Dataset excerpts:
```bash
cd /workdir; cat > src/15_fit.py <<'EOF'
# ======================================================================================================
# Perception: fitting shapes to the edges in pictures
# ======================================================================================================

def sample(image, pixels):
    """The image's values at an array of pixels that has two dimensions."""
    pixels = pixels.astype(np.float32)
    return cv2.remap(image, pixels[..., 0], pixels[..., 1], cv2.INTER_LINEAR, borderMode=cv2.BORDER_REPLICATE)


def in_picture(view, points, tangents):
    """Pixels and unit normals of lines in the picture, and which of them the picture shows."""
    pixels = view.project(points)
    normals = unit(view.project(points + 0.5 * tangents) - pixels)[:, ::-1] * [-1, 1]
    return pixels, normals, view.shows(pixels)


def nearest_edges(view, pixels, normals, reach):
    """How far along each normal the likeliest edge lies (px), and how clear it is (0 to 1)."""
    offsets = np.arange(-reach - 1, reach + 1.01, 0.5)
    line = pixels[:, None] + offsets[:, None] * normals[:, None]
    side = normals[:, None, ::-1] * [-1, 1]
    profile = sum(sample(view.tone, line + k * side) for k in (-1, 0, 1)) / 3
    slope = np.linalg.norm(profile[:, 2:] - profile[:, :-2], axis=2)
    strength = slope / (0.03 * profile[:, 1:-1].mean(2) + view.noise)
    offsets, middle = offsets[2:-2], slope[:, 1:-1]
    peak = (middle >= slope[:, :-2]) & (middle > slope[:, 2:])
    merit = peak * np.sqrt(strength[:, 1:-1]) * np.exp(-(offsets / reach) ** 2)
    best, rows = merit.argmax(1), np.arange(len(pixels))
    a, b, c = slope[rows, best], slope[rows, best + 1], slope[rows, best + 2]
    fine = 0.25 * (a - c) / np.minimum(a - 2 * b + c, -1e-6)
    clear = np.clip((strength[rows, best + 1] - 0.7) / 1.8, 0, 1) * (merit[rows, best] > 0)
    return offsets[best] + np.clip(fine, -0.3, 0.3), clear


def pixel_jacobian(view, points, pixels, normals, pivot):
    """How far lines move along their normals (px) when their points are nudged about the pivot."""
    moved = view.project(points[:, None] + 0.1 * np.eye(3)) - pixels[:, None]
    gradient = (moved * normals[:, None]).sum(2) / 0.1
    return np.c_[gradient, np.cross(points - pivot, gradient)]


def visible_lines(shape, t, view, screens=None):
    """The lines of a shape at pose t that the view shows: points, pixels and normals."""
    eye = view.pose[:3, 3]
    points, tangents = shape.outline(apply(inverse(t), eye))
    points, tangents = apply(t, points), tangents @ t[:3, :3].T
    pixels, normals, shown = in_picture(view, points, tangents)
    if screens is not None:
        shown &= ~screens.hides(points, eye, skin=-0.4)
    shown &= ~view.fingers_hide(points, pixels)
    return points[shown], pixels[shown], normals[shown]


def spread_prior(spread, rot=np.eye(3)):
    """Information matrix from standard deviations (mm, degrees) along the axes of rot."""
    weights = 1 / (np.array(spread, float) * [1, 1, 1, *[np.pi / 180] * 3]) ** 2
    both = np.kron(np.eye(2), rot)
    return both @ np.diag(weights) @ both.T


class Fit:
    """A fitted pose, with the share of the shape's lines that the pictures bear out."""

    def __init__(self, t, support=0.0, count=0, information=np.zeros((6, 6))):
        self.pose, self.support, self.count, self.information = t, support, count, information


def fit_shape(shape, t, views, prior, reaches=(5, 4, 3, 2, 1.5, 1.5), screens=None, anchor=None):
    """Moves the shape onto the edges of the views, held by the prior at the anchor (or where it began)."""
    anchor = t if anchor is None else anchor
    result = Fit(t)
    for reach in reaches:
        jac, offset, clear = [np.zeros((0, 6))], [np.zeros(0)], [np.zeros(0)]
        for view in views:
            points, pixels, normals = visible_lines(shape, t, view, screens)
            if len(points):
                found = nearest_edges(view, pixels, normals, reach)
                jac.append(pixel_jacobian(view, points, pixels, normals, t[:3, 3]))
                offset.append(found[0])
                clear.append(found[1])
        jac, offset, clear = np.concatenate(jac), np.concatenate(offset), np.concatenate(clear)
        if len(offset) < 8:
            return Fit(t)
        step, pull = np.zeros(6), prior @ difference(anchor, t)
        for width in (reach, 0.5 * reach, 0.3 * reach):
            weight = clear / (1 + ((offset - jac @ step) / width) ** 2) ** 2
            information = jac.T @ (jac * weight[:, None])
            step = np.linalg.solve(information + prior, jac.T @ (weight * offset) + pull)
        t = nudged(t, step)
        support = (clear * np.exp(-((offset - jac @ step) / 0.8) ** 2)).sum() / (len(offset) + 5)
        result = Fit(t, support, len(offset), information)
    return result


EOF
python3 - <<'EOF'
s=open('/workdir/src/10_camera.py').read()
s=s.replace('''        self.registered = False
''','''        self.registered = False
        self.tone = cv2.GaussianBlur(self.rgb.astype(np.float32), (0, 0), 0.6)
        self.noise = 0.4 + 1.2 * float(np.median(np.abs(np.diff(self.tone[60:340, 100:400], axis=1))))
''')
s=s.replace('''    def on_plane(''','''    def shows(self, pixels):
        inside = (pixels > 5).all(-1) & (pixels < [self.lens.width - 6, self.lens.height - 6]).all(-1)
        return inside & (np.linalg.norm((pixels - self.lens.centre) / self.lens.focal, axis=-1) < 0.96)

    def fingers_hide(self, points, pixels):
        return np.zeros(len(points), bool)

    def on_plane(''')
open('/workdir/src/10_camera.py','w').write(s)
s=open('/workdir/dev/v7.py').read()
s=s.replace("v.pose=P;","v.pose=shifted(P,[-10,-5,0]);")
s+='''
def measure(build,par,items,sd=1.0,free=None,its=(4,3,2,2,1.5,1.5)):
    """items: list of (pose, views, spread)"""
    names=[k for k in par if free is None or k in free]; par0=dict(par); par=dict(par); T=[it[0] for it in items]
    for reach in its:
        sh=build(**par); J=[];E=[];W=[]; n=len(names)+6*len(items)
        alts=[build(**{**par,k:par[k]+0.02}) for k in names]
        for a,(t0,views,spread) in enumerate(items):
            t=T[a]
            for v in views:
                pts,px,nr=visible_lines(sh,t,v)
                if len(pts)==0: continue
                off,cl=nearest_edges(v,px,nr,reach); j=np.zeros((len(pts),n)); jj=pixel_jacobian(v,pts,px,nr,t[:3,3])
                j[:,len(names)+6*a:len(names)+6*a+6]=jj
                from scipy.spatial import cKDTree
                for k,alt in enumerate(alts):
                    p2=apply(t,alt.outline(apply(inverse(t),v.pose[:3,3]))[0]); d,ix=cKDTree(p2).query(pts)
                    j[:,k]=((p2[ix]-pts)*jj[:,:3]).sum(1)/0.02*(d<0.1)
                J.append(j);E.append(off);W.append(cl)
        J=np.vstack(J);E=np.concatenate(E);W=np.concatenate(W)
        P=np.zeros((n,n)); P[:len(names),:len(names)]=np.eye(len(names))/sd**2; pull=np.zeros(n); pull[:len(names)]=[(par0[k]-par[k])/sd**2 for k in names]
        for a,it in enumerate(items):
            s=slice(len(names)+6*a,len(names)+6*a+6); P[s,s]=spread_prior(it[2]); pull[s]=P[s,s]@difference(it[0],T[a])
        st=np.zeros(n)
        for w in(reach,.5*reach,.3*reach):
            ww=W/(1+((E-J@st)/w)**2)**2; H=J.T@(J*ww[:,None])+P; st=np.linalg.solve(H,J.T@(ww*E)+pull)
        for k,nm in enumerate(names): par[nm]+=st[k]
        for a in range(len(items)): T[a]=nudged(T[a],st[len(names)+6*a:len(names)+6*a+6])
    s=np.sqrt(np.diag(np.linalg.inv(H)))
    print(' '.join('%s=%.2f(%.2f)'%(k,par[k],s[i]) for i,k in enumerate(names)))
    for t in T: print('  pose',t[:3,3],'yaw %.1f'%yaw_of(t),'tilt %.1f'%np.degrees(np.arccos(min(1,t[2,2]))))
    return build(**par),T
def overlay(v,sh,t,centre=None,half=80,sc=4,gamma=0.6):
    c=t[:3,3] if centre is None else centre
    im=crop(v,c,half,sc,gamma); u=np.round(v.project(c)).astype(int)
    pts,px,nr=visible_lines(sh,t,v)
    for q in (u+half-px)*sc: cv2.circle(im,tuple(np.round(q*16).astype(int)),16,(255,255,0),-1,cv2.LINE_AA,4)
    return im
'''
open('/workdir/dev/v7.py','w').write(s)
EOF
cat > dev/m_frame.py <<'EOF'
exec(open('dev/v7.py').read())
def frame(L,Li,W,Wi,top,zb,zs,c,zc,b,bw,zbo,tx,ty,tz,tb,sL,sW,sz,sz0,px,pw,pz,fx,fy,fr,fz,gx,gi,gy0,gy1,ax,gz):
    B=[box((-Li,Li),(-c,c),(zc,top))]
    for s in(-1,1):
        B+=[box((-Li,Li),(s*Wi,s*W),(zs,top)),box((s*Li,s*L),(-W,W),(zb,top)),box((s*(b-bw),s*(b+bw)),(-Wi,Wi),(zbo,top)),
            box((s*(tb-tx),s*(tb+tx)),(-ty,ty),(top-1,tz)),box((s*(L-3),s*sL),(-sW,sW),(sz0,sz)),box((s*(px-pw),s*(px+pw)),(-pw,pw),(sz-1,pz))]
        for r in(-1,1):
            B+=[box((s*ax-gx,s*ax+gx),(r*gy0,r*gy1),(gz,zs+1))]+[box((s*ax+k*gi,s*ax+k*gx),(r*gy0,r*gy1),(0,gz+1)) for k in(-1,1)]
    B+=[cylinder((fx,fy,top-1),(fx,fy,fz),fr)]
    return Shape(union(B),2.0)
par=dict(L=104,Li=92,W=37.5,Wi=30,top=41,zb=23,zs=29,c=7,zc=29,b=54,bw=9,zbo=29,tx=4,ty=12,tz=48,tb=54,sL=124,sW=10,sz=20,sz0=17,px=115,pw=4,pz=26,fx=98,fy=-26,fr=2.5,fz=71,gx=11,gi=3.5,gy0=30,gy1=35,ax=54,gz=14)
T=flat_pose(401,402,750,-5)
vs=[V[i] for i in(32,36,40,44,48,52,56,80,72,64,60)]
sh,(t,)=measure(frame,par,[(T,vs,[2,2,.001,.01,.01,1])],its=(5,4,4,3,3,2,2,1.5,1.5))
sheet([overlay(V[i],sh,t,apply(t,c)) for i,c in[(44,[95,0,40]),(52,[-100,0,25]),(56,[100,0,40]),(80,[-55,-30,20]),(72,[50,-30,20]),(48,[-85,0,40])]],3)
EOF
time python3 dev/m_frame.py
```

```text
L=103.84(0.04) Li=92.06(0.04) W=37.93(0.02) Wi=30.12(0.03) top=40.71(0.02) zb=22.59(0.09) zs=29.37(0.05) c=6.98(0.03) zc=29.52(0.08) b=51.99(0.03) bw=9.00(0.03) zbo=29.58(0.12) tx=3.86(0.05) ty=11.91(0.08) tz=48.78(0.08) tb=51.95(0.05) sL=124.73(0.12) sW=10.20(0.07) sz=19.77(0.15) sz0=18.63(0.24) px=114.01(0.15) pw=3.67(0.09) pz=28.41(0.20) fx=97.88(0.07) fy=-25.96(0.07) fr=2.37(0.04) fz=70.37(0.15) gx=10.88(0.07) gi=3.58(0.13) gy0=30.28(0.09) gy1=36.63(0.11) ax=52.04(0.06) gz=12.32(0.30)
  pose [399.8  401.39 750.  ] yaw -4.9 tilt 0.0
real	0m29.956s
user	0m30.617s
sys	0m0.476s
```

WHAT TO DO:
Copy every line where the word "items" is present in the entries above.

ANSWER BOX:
def measure(build,par,items,sd=1.0,free=None,its=(4,3,2,2,1.5,1.5)):
    """items: list of (pose, views, spread)"""
    names=[k for k in par if free is None or k in free]; par0=dict(par); par=dict(par); T=[it[0] for it in items]
        sh=build(**par); J=[];E=[];W=[]; n=len(names)+6*len(items)
        for a,(t0,views,spread) in enumerate(items):
        for a,it in enumerate(items):
        for a in range(len(items)): T[a]=nudged(T[a],st[len(names)+6*a:len(names)+6*a+6])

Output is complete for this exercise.